Sen. Jeff Bingaman, who chairs the panel that held Tuesday's hearing, is working on legislation that would set up a national cap-and-trade system for carbon pricing. Generally, power plants could buy rights through a permit system to emit greenhouse gases, and the government would cap the total amount of gases that could be emitted for the period of the permit.

Power generators that do not use up all of their emissions could then sell the rights to other plants that might have spent their total emissions. Some voluntary systems like this are being developed around the country, and Europe has instituted a network.

Stern told the panel that a cap-and-trade system is something that is more likely to get broad, international support.
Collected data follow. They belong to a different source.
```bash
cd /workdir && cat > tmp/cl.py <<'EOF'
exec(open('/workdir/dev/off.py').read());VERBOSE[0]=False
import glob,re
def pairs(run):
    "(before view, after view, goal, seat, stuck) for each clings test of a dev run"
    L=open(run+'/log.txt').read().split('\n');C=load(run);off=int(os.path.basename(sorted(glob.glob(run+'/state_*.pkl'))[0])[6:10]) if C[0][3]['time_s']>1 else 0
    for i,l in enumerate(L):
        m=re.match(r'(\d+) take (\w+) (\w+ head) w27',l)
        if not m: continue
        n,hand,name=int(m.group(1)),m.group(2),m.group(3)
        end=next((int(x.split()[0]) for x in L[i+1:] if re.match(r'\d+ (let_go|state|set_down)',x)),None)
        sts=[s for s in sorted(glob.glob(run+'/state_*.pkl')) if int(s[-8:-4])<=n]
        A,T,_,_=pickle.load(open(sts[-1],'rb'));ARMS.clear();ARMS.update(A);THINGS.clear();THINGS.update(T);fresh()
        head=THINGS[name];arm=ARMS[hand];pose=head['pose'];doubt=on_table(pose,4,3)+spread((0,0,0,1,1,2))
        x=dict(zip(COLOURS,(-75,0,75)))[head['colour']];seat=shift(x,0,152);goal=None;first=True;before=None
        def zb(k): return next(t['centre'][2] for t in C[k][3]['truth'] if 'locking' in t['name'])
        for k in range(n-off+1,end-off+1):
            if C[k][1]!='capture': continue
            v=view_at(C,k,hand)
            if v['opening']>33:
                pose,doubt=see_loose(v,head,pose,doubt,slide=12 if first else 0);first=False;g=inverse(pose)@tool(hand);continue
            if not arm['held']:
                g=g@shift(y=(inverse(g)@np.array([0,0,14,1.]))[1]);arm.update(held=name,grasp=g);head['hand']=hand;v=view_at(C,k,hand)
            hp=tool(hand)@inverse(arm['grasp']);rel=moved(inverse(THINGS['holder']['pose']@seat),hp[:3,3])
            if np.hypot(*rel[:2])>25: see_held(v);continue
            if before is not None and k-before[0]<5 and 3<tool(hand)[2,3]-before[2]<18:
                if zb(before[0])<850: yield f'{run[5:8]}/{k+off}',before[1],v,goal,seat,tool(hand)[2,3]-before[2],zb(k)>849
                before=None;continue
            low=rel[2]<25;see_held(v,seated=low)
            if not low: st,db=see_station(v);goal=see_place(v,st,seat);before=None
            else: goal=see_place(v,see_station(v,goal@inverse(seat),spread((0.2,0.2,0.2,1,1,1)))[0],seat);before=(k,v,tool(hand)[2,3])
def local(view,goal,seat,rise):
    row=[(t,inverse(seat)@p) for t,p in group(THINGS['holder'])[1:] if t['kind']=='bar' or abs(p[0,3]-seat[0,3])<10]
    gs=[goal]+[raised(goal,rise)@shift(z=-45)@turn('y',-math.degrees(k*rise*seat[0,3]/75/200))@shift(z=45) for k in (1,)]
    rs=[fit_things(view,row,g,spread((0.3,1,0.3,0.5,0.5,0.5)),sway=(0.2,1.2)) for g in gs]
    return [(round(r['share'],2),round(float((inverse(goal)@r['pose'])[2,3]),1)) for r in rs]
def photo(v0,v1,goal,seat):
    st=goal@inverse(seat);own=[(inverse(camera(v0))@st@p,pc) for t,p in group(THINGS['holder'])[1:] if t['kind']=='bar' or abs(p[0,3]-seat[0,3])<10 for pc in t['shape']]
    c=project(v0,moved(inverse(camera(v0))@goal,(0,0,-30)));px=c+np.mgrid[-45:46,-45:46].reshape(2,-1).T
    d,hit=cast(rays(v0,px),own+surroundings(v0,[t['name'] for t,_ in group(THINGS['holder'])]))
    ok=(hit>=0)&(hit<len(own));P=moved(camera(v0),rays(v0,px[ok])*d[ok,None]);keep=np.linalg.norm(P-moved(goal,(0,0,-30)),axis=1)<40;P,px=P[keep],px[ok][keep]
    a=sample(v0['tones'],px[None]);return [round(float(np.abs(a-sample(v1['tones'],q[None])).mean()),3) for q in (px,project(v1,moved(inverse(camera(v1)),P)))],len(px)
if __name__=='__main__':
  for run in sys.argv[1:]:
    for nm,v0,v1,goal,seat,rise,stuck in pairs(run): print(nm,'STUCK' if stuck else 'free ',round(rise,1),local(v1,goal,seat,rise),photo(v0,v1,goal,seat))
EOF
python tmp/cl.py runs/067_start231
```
Unlike the Kyoto Protocol — which was a single treaty to which nations agreed to join to — individual nations could develop their own systems and could trade across borders. Europeans could participate in American markets, Americans could participate in Asian markets and so on.

Stern also recommended incentives that would sweeten the deal for businesses and individuals to clean up their acts. For instance, he said the European Bank for Reconstruction and Development has been working in former Soviet-bloc countries to lend companies money based on the amount of cash flow expected from new efficiency improvements. Stern said this is something that could be brought to the United States.

Big companies might already have the resources to make the switch even if they don't want to, "but it's some of the smaller companies, households, that may not find that so easy," Stern said in the interview.

But before setting a policy for drawing down the gases, it might be more important to deal with rising problems, said Sen. Pete Domenici of New Mexico, the highest ranked Republican on the committee. He said research is lacking on efforts to capture greenhouse gases and store them before they are released into the atmosphere.

"There has to be some way to get all of the countries of the world to put in literally billions of dollars in some major research effort, and decide whether sequestration and return of that carbon is doable," Domenici said.

The other fallback method for paying for cuts in emissions could wither on the vine. Massachusetts Institute of Technology professor Henry Jacoby said a carbon tax not only would allow regulators to set the real price of carbon, but the revenues could be turned around and used to pay for adaptation, research, carbon trapping and any number of other things.

"It would be nice if taxes weren't so taboo," he said.